Перед отъездом Эфрона из Новочеркасска в Москву в декабре 1917 года однокашник, тоже прапорщик, Гольцев* просит его: «...Повидай моих студийцев». «Он работал в театральной студии Вахтангова – в Мансуровском переулке», – поясняет Эфрон.
Так что весьма возможно, что со студийцами Марина была знакома задолго до появления Антокольского, Завадского и Голлидэй – через мужа Сергея и его театрального друга Гольцева. Ее приятельские отношения с Мчеделовым, режиссером студии, подкрепляют эту версию, так же как и тот факт, что она читает актерам пьесу на репетиционной сцене, – безусловно, акт доверия со стороны режиссера. Марина и знается-то скорее с режиссерами, не исключая и самого Вахтангова, чем с их актерами. Впрочем, нам это только на пользу. Именно благодаря этим контактам Цветаевой мы получаем в «Повести...» мчеделовскую – с высоты положения – характеристику актерских и человеческих качеств артистки Софии Евгеньевны Голлидэй. А так бы пришлось довольствоваться не слишком объективными комментариями коллег актрисы по сцене...
Роль С.Эфрона в тот период жизни Цветаевой ни в коем случае не следует недооценивать. «Ну, Лувинька, приятного сна, или купанья, или обеда, иду спать. Целую Ваше рыжее бакенбардие» – из июльского письма 1916 года. И вместо подписи – рисунок козы, шутливые рассуждения о кормлении ворованным козьим молоком... Нет-нет, это вполне интимные отношения. Парнок отдыхает... Да и Ирина родится как раз через девять месяцев.
В 1917-м газеты с сообщениями о расправах большевиков с юнкерами Цветаева читает на станциях, в пути. Утром 2-го ноября записывает «письмо в тетрадку»: «Если Вы живы, если мне суждено еще раз с Вами увидеться [...]. Скоро Орел. Сейчас около 2 часов дня. В Москве будем в два часа ночи [...]. Горло сжато, точно пальцами. Всё время оттягиваю, растягиваю ворот. Сереженька. Я написала Ваше имя и не могу писать дальше».
Марина застает дома Сережу – живого и невредимого. Это должно быть 3-е ноября, верно? То есть 31-го октября они никак не могли ехать из Москвы в Крым, во всяком случае вместе. И, наконец, в конце главы (это цветаевский очерк «Октябрь в вагоне») – долгожданное разрешение недоразумения: «...В вечер того же дня уезжаем: С<ережа>, его друг Г<оль>цев и я, в Крым».
Итак, в «Повести о Сонечке» у Цветаевой неточность с датой – при том что указана она не походя, а со смысловым уточнением «Самый последний его день [октября 1917-го.]». Это, впрочем, не очень удивительно – ведь повесть писалась двадцать лет спустя, в другой стране, значительная часть заметок и записных книжек Цветаевой российского периода была тогда для нее уже недоступна. Возьмем себе, однако, за правило не слишком доверяться памяти членов семьи Эфрон в отношении дат и возраста детей – а то нетрудно попасть впросак.

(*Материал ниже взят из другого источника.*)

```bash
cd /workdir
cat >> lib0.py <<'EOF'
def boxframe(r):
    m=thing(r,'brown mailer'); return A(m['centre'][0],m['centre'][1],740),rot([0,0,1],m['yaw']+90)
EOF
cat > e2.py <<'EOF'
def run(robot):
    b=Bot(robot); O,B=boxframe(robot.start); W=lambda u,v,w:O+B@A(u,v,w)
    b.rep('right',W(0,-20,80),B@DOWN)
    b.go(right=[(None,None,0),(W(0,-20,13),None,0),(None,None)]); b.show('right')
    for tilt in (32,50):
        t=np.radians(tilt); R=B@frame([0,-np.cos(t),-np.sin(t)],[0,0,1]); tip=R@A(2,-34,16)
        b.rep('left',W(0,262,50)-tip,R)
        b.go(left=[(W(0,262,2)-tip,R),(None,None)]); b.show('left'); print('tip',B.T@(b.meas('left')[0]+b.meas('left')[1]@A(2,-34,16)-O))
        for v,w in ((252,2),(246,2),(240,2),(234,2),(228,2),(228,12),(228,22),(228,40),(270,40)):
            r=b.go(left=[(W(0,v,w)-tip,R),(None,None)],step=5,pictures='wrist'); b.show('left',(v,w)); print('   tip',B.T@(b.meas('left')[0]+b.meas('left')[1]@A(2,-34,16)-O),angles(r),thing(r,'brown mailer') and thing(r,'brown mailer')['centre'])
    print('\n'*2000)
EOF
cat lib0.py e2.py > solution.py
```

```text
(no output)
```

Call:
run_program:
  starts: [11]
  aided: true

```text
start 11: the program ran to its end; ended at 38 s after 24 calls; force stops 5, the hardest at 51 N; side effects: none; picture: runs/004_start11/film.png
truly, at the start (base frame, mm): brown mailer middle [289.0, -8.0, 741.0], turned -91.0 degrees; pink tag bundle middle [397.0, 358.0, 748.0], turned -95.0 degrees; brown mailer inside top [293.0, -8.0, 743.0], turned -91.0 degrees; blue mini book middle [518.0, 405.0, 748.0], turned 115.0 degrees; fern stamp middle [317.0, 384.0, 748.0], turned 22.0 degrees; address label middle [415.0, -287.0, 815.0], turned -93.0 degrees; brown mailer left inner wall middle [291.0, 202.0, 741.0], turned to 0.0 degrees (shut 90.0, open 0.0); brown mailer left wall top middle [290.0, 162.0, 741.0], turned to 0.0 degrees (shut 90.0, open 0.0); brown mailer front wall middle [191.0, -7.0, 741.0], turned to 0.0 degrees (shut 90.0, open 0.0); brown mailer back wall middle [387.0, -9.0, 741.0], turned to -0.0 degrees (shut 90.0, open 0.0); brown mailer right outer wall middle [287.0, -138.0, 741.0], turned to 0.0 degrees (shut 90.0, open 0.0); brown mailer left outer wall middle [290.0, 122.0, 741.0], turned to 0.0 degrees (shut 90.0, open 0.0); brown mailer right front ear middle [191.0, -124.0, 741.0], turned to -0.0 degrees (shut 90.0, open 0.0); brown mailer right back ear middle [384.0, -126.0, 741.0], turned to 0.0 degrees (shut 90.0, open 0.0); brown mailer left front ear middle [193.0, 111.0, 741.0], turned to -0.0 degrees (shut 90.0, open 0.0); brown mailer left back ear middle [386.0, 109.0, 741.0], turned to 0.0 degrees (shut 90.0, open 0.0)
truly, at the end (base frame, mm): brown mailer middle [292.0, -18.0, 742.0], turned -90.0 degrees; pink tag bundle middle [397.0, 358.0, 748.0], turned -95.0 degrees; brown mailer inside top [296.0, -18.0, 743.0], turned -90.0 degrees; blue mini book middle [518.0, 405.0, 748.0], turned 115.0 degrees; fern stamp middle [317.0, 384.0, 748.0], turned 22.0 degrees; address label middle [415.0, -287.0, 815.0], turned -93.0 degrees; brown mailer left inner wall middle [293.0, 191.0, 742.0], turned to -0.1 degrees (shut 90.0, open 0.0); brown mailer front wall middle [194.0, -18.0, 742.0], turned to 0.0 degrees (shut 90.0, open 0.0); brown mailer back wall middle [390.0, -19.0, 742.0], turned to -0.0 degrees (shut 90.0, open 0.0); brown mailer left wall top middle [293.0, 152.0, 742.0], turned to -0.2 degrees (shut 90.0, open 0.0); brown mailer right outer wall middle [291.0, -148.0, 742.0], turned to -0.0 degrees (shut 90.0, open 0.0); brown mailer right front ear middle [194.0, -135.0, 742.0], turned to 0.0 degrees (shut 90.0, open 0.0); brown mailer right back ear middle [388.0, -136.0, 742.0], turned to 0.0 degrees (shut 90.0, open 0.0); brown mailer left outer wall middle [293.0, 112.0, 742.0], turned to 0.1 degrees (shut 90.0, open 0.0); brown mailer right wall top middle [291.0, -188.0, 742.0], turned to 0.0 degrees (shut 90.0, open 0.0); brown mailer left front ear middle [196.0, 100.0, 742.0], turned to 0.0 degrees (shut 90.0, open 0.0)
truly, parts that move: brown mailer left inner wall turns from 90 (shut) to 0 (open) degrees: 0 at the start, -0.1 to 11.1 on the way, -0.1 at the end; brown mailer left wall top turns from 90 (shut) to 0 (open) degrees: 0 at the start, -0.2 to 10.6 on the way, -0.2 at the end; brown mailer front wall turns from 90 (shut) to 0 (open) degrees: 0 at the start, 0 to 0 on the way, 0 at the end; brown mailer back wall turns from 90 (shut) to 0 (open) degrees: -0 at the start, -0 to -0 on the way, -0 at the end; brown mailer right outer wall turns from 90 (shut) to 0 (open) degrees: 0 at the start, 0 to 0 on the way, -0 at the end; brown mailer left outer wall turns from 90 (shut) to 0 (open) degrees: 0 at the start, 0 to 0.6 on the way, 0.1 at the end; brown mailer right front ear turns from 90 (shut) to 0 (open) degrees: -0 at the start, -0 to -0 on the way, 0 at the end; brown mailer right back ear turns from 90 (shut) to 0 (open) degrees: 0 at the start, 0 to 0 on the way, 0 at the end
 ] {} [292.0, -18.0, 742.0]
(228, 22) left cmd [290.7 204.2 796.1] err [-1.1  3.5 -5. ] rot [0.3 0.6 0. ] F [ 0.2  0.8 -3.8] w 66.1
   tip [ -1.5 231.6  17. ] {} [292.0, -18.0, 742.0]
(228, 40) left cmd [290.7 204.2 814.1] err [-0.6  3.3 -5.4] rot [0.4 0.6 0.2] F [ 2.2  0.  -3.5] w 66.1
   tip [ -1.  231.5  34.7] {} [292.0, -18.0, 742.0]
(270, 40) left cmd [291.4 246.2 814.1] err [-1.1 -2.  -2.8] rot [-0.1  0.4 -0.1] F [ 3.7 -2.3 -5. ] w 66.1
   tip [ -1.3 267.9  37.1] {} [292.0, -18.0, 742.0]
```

И, наконец, последнее, чем может помочь нам Сергей Яковлевич в нашем исследовании. Вот что он напишет М.Волошину, встретившись, наконец, с Мариной в эмиграции и обнаружив – прикроемся эвфемизмом, – что былой теплоты в отношениях уже нет.
«Дорогой мой Макс!
...Марина – человек страстей. Гораздо в большей мере, чем раньше...
Отдаваться с головой своему урагану для нее стало необходимостью, воздухом ее жизни. Кто является возбудителем этого урагана сейчас – неважно. Почти всегда... все строится на самообмане. Человек выдумывается, и ураган начался. Если ничтожество и ограниченность возбудителя урагана обнаруживаются скоро, Марина предается ураганному же отчаянию. Состояние, при котором появление нового возбудителя облегчается. Что – не важно, важно – как. Не сущность, не источник, а ритм, бешеный ритм. Сегодня отчаянье, завтра восторг, любовь, отдавание себя с головой, и через день снова отчаяние. И это все при зорком, холодном (пожалуй, вольтеровски-циничном) уме. Вчерашние возбудители сегодня остроумно и зло высмеиваются (почти всегда справедливо). Все заносится в книгу. Все спокойно, математически отливается в формулу. Громадная печь, для разогревания которой необходимы дрова, дрова и дрова. Ненужная зола выбрасывается, а качество дров не столь важно.
Тяга пока хорошая – все обращается в пламя. Дрова похуже – скорее сгорают, получше – дольше.
Нечего и говорить, что я на растопку не гожусь уже давно».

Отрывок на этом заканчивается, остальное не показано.